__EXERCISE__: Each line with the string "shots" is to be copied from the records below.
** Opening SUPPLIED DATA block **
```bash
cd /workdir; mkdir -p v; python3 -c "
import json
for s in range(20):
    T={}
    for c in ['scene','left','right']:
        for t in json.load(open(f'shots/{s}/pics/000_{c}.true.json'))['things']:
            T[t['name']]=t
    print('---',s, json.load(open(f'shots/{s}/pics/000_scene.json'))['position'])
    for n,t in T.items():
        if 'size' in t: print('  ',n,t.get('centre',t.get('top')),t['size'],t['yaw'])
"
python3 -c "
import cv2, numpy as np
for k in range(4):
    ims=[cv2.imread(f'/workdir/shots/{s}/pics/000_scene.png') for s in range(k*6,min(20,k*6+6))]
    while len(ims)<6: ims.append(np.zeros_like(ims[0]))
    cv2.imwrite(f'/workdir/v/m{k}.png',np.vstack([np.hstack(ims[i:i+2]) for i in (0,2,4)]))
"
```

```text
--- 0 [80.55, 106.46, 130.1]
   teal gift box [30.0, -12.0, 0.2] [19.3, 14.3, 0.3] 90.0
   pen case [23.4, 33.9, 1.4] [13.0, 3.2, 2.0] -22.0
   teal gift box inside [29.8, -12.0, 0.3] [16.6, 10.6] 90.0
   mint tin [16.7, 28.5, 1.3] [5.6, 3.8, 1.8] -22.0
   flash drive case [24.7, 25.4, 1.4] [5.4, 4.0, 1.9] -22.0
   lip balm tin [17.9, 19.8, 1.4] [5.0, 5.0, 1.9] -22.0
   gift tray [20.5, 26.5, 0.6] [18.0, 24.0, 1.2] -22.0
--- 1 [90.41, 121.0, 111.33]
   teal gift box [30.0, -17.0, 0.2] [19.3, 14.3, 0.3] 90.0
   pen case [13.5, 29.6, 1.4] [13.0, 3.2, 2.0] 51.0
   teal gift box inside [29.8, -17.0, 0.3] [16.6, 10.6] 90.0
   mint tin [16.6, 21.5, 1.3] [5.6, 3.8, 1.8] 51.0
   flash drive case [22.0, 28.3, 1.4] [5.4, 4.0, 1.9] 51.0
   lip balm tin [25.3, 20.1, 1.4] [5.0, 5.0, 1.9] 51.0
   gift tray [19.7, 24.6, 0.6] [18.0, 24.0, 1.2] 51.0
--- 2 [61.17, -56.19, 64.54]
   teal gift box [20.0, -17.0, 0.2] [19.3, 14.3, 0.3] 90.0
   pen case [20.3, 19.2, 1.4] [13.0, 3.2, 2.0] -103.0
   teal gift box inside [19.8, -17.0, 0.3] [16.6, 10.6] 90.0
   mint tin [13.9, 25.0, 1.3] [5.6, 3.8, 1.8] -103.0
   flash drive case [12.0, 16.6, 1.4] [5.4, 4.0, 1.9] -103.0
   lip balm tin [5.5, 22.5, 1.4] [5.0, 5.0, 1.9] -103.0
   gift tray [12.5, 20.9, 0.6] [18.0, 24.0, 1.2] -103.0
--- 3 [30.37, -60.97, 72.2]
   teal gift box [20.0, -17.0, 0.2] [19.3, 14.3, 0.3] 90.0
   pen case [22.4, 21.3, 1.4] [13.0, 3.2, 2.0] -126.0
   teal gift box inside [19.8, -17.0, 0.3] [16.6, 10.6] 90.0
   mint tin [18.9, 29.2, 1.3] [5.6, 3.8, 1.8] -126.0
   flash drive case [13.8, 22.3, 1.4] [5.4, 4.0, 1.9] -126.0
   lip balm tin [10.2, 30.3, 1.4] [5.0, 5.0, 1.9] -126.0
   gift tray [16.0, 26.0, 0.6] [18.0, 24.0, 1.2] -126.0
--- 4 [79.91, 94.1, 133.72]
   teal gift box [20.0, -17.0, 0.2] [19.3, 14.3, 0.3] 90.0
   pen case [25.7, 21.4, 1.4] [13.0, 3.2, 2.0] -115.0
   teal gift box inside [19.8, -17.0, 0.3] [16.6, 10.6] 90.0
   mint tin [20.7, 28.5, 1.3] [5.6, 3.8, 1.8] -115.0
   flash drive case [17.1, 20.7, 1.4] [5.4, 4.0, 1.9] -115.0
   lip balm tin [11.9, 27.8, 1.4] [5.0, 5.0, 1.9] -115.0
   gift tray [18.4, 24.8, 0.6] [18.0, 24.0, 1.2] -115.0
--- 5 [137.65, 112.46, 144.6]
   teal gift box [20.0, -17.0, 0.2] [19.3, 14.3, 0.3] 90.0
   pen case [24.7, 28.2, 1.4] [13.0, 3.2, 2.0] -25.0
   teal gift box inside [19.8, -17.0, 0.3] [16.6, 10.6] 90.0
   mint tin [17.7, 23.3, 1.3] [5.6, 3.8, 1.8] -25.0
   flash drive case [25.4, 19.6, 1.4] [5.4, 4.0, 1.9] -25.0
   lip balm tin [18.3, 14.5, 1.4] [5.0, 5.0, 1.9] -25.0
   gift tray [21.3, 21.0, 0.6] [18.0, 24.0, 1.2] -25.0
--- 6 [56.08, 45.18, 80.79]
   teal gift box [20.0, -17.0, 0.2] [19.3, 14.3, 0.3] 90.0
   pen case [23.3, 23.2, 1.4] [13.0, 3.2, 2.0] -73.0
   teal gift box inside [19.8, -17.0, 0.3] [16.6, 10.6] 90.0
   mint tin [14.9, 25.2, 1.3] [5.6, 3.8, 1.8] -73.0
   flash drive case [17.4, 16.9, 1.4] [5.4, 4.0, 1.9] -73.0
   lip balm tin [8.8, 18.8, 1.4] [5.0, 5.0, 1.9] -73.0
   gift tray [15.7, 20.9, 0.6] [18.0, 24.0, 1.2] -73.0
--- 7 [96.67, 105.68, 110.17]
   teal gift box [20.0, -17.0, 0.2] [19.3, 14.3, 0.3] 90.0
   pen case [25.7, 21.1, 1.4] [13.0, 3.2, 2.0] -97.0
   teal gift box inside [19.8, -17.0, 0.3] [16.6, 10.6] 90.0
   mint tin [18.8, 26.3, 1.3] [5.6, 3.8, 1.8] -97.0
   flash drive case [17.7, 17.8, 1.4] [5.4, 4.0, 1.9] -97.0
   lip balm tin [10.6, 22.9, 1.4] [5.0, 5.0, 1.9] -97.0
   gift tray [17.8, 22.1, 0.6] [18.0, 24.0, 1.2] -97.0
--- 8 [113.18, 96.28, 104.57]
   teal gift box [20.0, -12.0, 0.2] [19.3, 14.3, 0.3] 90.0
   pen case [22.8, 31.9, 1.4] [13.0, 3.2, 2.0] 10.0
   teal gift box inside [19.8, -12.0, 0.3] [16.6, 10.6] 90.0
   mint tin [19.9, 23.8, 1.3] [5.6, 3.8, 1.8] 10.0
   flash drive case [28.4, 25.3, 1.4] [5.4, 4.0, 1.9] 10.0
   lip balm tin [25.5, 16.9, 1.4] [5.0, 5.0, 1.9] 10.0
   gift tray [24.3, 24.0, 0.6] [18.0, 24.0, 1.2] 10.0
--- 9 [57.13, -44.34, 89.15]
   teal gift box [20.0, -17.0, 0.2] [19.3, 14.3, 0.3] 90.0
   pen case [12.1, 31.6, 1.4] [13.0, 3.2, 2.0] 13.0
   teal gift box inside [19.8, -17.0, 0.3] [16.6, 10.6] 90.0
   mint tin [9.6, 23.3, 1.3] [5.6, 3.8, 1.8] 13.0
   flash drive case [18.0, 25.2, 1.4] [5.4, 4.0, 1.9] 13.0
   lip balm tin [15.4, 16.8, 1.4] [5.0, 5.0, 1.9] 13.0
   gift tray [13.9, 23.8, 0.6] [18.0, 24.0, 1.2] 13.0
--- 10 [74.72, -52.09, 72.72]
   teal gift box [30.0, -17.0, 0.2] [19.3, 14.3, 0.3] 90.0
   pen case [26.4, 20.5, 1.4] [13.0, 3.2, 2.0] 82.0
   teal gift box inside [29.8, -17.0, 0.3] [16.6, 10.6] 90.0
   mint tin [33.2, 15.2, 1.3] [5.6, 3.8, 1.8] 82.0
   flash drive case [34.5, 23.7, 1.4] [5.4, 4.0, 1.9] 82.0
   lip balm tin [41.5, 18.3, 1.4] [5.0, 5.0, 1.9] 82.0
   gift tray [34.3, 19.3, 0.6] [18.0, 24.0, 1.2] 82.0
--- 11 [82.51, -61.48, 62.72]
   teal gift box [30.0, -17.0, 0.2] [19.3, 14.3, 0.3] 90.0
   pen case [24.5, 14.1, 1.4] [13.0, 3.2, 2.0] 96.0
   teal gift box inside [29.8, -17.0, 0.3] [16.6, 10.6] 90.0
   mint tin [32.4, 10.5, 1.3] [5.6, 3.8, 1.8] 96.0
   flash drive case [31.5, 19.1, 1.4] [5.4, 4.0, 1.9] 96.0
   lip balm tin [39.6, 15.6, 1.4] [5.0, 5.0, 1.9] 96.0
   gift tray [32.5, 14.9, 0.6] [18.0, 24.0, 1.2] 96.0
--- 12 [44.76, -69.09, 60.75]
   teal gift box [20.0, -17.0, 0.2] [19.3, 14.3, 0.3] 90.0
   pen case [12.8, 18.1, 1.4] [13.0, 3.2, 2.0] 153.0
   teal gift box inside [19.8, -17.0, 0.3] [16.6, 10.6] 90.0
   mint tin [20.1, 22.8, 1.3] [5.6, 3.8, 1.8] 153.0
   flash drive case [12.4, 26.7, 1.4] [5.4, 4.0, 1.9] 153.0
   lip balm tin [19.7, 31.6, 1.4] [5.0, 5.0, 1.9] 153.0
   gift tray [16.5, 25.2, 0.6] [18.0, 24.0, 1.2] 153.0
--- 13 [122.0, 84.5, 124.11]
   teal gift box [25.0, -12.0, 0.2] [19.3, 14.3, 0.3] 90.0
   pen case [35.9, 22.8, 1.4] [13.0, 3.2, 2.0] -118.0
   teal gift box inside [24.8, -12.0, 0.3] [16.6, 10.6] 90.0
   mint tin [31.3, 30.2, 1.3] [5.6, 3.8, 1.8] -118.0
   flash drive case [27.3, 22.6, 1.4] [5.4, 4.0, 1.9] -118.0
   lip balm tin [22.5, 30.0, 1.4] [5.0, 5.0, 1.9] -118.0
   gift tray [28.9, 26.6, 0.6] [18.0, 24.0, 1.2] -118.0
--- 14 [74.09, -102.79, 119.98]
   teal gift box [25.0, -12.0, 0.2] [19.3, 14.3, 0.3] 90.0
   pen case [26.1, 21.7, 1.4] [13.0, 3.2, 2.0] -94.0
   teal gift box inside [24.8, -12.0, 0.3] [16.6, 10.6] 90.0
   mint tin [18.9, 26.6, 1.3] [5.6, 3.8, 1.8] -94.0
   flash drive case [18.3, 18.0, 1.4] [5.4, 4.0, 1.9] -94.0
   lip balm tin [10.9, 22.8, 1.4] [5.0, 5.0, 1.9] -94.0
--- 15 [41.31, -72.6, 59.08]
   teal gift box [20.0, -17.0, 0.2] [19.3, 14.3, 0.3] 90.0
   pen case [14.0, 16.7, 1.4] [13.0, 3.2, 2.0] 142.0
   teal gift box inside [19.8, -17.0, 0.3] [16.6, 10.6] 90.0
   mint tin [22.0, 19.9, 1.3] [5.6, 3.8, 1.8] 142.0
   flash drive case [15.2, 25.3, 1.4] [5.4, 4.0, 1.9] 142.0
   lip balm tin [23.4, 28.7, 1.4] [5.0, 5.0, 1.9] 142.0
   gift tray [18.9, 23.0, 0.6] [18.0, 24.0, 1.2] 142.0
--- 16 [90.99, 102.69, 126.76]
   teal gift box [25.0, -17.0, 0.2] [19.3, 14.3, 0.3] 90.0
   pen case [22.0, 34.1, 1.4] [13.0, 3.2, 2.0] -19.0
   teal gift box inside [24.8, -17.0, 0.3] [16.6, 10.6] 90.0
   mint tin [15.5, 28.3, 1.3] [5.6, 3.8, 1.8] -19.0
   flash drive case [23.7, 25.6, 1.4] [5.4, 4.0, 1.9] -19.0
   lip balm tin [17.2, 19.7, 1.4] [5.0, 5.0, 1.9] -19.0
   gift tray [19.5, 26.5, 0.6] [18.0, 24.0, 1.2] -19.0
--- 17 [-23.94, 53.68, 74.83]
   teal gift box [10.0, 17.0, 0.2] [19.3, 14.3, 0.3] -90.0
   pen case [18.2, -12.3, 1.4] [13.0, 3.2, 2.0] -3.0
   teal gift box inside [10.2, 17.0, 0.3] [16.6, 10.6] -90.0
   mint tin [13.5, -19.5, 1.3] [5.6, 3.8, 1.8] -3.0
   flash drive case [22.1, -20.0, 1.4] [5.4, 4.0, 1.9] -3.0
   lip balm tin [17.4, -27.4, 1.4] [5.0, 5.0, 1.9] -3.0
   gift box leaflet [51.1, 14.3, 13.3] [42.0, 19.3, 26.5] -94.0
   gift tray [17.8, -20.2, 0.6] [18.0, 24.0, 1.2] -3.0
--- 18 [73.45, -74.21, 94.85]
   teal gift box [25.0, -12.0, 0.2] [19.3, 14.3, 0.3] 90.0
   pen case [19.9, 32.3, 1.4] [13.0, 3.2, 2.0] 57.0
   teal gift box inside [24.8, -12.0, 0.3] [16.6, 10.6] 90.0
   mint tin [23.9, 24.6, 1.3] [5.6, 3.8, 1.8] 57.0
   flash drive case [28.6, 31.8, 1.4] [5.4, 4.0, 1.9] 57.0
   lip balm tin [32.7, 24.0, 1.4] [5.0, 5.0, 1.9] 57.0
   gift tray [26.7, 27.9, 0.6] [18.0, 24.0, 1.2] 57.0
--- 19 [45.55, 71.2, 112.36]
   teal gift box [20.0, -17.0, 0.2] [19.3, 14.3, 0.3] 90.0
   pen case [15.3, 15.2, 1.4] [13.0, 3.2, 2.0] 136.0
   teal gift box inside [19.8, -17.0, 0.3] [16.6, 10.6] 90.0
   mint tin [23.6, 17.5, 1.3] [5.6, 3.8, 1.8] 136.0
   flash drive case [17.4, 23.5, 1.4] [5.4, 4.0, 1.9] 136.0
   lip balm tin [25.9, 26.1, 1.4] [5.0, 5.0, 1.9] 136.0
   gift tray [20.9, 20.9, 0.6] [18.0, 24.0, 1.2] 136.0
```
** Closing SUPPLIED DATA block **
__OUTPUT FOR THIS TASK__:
        for t in json.load(open(f'shots/{s}/pics/000_{c}.true.json'))['things']:
    print('---',s, json.load(open(f'shots/{s}/pics/000_scene.json'))['position'])
    ims=[cv2.imread(f'/workdir/shots/{s}/pics/000_scene.png') for s in range(k*6,min(20,k*6+6))]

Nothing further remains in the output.